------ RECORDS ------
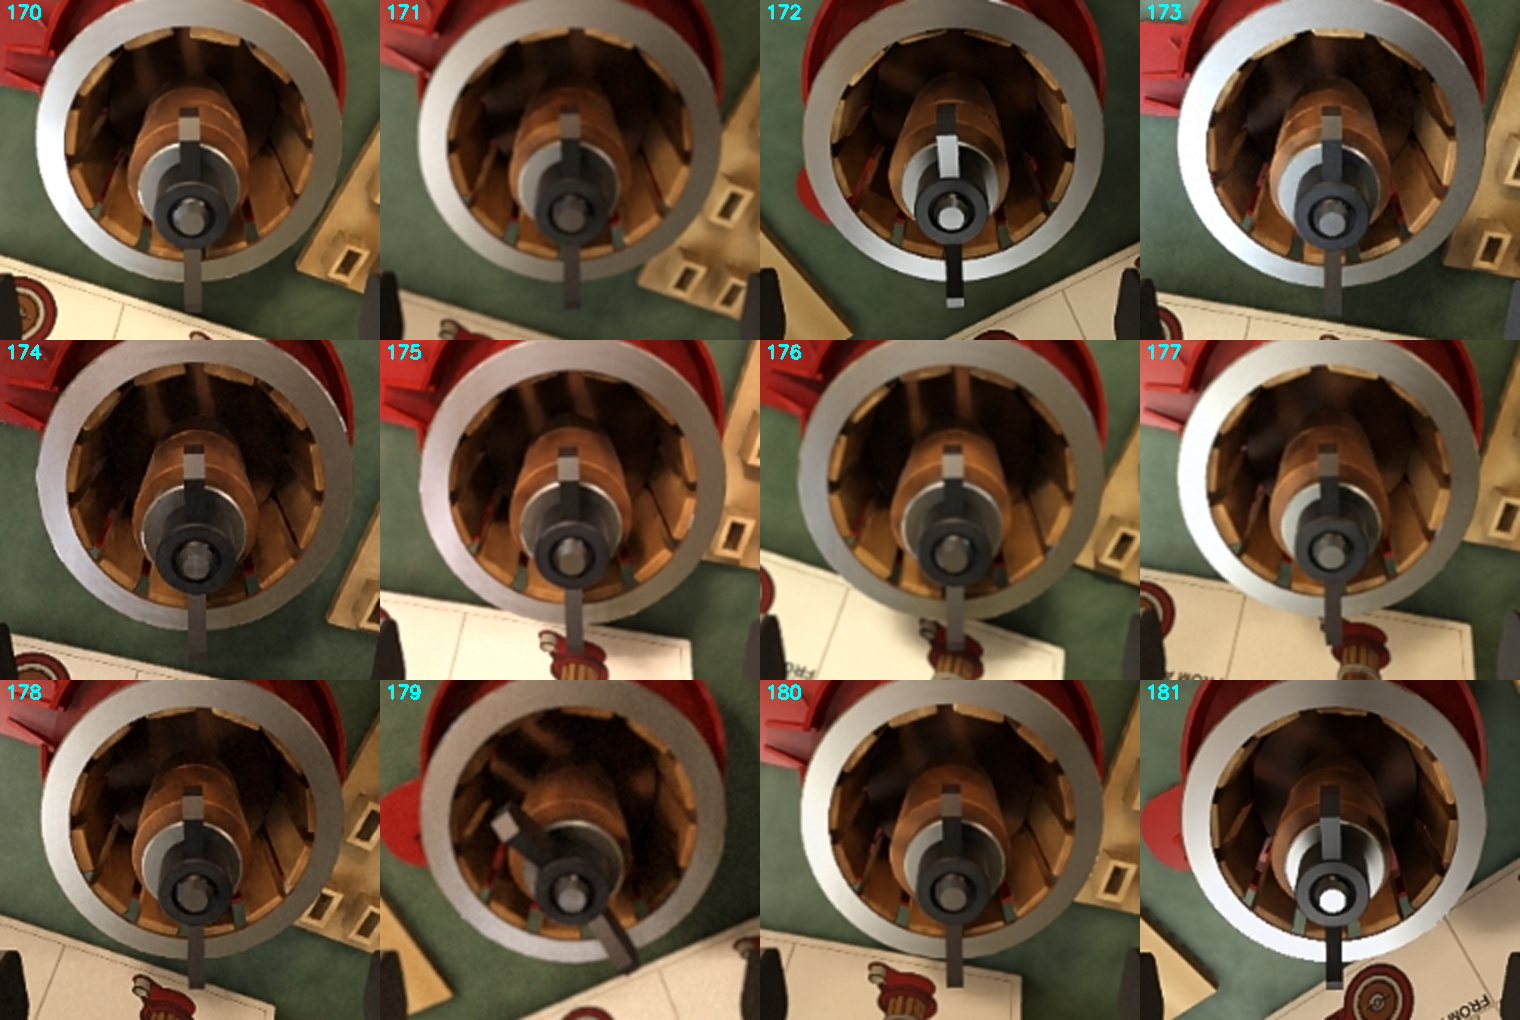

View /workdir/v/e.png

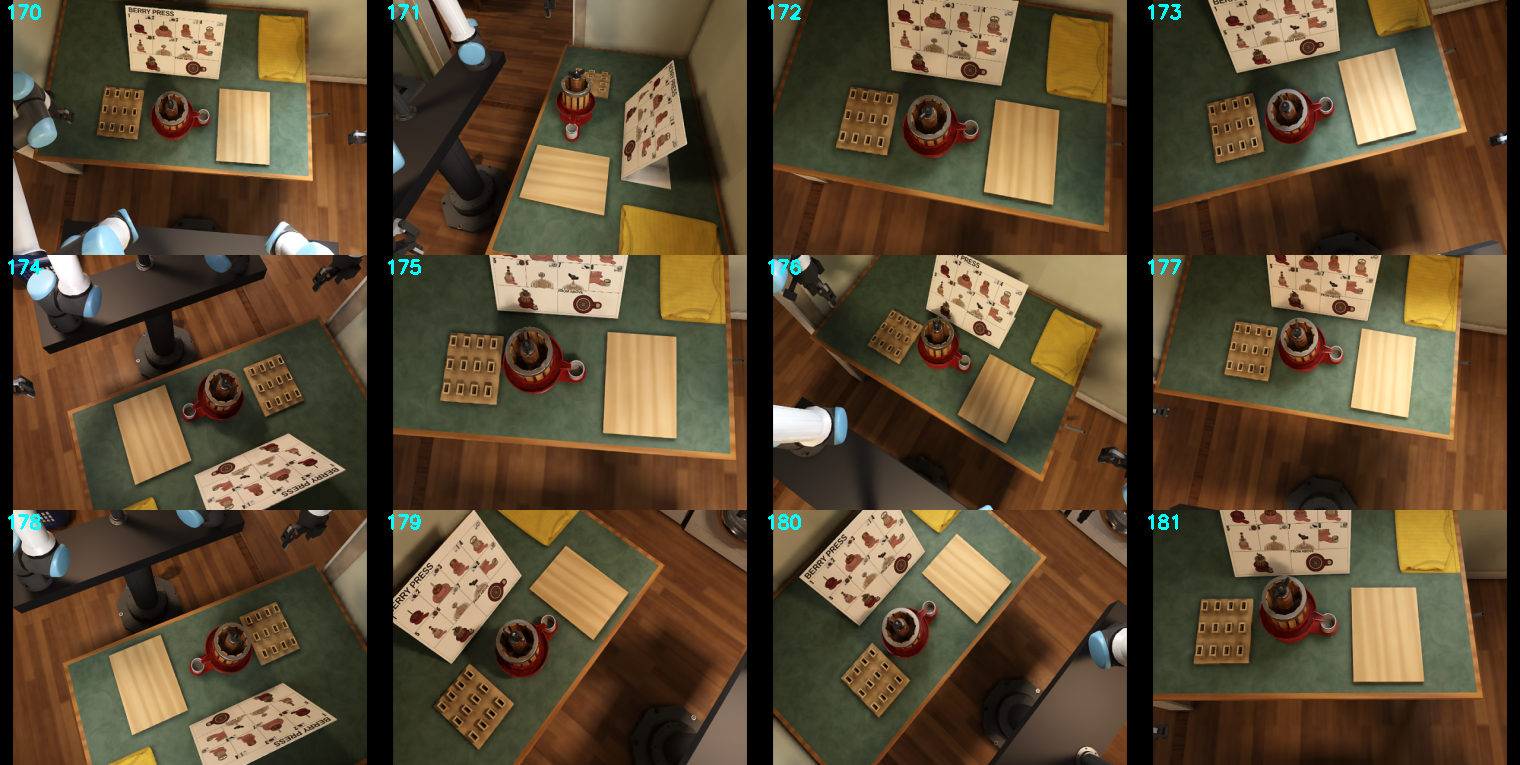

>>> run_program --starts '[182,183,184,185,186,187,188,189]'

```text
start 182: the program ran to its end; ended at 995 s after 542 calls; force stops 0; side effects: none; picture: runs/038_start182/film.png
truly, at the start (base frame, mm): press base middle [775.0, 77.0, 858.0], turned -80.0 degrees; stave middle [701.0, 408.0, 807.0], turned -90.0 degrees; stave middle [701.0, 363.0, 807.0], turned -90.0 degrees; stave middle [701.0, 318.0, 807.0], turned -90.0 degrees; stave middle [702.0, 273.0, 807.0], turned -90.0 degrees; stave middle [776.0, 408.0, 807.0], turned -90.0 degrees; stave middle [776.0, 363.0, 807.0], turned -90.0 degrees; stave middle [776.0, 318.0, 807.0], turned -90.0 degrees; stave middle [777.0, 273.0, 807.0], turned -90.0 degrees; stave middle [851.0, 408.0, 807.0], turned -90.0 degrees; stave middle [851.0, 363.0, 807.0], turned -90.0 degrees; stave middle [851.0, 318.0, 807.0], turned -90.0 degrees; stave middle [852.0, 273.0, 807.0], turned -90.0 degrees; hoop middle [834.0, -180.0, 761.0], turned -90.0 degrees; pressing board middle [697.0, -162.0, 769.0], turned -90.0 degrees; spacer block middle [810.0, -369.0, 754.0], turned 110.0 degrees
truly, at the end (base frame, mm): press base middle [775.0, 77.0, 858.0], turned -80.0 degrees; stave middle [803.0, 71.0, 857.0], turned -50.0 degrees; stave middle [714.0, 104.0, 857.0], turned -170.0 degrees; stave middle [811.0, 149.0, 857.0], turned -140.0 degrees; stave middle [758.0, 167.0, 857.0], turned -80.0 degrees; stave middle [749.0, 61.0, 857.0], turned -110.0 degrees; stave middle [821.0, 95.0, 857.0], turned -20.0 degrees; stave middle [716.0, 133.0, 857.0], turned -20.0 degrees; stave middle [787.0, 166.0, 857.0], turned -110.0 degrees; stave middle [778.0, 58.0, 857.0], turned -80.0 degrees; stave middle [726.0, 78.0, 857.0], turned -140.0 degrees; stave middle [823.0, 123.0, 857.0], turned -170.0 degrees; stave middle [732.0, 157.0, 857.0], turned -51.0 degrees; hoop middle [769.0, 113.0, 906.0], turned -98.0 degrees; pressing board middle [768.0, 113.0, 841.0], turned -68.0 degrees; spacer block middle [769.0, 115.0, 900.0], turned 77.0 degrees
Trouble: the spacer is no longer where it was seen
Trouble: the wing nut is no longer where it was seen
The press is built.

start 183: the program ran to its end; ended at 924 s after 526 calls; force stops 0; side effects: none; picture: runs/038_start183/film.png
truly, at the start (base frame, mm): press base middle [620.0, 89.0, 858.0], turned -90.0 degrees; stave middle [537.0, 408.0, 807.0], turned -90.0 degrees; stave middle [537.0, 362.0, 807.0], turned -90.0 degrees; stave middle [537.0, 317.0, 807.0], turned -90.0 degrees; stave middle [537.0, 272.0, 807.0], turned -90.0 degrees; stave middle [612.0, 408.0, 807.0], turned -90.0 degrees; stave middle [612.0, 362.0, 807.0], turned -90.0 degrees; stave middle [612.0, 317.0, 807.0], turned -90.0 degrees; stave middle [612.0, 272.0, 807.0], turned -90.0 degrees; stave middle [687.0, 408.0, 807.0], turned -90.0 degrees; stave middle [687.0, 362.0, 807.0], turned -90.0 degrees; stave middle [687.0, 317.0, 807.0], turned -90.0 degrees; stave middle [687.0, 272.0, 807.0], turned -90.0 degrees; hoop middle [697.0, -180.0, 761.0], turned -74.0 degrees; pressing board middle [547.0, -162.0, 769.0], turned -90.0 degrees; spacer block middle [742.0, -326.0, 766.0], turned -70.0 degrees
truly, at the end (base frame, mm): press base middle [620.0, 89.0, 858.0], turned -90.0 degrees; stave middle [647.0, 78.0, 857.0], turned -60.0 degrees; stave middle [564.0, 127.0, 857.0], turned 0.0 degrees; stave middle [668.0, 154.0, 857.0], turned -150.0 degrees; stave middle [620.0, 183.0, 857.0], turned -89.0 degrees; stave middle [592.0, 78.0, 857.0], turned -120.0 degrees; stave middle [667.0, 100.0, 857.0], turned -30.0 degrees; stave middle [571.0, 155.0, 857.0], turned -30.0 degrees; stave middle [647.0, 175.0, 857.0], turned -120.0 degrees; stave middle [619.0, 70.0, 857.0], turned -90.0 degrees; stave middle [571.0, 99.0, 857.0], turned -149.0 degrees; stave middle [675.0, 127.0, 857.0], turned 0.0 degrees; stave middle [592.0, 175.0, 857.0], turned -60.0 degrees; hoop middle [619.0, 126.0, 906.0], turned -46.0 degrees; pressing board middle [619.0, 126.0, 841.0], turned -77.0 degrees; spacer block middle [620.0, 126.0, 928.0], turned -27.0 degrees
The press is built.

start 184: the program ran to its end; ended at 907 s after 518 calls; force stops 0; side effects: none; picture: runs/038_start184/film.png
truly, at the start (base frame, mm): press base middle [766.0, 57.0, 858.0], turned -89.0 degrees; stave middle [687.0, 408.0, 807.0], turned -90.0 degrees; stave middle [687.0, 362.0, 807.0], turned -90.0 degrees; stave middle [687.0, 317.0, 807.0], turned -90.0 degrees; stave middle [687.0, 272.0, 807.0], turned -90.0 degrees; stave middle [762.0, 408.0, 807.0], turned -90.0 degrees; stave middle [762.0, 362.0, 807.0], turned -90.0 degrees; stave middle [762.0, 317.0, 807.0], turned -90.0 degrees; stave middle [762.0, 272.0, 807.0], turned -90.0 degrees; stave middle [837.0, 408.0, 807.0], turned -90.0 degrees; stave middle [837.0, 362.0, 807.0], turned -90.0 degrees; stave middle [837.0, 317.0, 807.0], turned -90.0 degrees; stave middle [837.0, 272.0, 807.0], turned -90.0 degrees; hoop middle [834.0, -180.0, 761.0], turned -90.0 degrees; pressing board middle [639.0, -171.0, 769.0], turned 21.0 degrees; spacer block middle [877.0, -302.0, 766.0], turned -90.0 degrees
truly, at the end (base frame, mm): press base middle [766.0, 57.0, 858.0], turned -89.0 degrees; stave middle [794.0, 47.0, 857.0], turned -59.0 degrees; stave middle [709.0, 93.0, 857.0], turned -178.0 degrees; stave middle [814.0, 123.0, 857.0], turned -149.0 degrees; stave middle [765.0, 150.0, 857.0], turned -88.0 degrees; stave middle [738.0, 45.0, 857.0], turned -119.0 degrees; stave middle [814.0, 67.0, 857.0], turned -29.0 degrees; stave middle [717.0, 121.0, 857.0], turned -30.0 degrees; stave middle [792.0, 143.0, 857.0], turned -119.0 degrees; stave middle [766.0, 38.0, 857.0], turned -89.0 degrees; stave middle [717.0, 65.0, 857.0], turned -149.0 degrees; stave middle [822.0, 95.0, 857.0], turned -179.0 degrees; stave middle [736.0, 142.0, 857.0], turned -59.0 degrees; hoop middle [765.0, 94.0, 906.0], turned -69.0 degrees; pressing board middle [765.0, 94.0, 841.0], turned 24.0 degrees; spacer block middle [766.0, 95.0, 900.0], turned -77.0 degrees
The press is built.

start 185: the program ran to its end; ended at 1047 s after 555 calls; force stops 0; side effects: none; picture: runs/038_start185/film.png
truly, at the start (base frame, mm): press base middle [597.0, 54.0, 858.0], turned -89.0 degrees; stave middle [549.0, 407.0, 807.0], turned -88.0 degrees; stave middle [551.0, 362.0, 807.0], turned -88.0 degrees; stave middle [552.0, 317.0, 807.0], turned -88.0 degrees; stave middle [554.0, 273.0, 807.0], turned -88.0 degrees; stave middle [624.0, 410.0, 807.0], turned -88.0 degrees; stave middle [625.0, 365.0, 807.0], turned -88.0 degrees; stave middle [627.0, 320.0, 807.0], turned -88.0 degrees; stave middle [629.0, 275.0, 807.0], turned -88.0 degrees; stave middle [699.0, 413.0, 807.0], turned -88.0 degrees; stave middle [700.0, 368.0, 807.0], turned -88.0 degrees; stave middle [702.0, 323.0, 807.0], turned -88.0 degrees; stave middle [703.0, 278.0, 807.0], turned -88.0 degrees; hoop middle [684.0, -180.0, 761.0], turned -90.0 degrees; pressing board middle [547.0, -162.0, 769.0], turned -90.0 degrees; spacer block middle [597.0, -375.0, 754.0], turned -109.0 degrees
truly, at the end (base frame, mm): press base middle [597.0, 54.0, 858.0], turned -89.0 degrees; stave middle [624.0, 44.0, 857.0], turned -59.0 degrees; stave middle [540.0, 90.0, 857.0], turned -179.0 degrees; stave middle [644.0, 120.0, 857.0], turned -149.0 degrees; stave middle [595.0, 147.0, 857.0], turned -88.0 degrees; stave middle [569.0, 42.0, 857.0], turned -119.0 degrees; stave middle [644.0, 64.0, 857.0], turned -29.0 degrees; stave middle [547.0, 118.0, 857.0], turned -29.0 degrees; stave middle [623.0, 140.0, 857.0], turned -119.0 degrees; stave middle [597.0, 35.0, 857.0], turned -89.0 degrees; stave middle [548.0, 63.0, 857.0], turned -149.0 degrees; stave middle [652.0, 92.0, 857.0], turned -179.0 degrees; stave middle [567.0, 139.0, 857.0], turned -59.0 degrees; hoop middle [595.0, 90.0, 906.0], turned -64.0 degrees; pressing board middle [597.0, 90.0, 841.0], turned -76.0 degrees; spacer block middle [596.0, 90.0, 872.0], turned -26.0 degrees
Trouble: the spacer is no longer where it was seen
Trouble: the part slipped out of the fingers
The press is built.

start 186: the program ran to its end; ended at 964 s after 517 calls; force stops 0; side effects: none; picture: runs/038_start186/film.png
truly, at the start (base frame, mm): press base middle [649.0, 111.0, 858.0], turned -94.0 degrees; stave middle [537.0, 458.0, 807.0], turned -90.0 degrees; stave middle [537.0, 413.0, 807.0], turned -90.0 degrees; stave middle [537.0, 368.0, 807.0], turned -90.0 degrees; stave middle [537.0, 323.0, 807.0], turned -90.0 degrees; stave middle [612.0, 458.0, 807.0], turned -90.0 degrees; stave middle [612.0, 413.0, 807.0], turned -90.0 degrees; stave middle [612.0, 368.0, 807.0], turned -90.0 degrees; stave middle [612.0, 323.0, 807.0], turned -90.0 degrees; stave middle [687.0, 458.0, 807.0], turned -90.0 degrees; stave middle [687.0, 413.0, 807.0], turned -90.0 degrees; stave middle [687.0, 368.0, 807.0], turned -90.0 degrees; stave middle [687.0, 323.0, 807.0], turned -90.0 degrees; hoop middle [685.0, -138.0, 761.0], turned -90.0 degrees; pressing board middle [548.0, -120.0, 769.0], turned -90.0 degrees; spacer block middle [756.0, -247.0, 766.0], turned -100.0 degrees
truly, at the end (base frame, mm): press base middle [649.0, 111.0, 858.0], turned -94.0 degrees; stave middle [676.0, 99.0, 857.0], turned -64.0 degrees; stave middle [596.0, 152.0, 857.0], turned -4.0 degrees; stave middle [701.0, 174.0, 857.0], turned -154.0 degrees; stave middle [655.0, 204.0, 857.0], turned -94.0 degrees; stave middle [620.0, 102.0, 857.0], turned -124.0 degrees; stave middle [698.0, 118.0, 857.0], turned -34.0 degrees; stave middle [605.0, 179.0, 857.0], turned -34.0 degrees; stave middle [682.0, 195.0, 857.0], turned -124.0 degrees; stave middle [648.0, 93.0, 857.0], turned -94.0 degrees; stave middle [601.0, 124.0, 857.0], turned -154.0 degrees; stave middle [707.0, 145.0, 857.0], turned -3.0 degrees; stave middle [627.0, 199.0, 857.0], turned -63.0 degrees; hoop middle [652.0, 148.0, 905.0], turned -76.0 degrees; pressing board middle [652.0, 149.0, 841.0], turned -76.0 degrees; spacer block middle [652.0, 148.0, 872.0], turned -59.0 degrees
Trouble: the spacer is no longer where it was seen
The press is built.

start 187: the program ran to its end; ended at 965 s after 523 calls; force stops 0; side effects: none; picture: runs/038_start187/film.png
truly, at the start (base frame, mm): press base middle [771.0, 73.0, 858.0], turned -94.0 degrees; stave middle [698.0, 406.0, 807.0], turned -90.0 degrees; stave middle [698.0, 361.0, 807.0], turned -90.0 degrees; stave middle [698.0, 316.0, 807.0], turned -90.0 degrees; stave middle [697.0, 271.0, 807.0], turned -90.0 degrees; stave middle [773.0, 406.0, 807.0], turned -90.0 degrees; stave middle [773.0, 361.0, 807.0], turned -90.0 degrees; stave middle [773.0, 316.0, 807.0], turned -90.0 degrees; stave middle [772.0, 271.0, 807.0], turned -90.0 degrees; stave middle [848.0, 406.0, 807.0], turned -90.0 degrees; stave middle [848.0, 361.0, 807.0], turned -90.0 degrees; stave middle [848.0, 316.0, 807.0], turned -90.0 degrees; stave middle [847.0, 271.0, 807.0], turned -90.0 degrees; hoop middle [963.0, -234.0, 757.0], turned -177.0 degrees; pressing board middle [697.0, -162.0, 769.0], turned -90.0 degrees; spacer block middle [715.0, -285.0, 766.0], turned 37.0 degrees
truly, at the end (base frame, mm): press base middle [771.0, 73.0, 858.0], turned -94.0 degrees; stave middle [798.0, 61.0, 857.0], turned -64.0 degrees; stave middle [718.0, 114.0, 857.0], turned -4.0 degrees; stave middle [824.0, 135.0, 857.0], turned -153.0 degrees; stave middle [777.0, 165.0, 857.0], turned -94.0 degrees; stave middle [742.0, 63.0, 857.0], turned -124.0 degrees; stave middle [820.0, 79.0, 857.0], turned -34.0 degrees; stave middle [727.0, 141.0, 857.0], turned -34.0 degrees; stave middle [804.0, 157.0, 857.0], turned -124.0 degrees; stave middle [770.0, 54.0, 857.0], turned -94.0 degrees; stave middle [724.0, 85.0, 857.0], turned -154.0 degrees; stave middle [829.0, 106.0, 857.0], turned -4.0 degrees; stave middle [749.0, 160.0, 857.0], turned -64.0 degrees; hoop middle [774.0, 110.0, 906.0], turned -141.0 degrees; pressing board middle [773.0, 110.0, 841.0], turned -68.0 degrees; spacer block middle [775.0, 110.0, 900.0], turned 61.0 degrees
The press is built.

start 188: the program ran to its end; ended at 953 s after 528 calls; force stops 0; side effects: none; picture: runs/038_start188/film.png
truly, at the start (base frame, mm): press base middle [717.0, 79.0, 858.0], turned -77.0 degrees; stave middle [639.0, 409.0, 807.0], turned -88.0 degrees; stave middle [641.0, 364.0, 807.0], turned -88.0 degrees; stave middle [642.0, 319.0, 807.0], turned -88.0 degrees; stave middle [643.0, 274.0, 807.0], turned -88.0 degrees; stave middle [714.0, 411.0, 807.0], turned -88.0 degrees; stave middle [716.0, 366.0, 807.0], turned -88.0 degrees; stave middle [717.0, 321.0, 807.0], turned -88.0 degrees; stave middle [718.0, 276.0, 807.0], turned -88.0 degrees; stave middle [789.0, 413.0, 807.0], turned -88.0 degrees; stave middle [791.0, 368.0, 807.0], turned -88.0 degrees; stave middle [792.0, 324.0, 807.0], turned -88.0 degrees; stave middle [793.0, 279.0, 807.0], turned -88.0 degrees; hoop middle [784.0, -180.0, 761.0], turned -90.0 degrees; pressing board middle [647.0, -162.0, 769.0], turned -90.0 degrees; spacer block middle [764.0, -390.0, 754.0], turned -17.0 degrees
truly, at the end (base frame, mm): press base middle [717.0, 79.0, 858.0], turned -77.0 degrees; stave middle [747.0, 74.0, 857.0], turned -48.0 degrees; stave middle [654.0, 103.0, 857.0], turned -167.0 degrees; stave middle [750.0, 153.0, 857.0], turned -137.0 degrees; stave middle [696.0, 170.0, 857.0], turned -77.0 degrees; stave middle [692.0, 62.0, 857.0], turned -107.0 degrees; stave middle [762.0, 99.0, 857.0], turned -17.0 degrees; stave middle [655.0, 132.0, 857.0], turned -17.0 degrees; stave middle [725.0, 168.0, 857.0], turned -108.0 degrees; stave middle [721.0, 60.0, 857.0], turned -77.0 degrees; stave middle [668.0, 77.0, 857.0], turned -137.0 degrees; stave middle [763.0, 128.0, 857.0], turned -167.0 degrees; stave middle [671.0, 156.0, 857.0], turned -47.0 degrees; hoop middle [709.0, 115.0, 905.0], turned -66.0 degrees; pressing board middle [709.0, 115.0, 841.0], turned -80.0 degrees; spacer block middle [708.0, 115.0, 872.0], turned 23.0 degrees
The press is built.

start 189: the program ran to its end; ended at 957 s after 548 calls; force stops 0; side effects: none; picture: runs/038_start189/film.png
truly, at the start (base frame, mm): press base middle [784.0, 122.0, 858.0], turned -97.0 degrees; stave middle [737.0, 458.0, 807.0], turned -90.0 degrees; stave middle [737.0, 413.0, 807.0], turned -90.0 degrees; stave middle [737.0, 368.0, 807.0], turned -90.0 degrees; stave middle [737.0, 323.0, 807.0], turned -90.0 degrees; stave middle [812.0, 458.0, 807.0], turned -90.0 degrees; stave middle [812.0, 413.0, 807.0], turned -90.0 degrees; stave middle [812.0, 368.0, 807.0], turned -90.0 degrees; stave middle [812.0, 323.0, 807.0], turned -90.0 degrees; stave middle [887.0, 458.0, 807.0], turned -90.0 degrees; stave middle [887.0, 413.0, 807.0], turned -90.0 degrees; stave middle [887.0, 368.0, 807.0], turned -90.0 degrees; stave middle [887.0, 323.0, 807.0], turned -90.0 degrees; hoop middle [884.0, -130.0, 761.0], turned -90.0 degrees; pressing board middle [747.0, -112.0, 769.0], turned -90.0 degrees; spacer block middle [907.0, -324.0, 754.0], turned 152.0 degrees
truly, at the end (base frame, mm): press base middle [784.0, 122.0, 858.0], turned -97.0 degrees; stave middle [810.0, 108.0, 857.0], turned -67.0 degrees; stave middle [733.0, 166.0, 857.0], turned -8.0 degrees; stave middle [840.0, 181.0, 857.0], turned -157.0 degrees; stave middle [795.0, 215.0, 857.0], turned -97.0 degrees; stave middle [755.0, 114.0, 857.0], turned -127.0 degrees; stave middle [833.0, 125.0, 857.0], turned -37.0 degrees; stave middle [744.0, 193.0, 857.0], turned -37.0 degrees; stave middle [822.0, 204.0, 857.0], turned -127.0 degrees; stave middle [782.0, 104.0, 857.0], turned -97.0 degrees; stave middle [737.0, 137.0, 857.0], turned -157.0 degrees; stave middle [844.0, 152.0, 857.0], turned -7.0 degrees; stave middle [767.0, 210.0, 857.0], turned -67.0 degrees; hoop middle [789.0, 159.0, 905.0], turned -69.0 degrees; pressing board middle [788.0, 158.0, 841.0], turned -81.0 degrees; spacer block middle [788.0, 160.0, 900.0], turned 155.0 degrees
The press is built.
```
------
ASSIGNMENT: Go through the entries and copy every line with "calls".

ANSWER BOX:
start 182: the program ran to its end; ended at 995 s after 542 calls; force stops 0; side effects: none; picture: runs/038_start182/film.png
start 183: the program ran to its end; ended at 924 s after 526 calls; force stops 0; side effects: none; picture: runs/038_start183/film.png
start 184: the program ran to its end; ended at 907 s after 518 calls; force stops 0; side effects: none; picture: runs/038_start184/film.png
start 185: the program ran to its end; ended at 1047 s after 555 calls; force stops 0; side effects: none; picture: runs/038_start185/film.png
start 186: the program ran to its end; ended at 964 s after 517 calls; force stops 0; side effects: none; picture: runs/038_start186/film.png
start 187: the program ran to its end; ended at 965 s after 523 calls; force stops 0; side effects: none; picture: runs/038_start187/film.png
start 188: the program ran to its end; ended at 953 s after 528 calls; force stops 0; side effects: none; picture: runs/038_start188/film.png
start 189: the program ran to its end; ended at 957 s after 548 calls; force stops 0; side effects: none; picture: runs/038_start189/film.png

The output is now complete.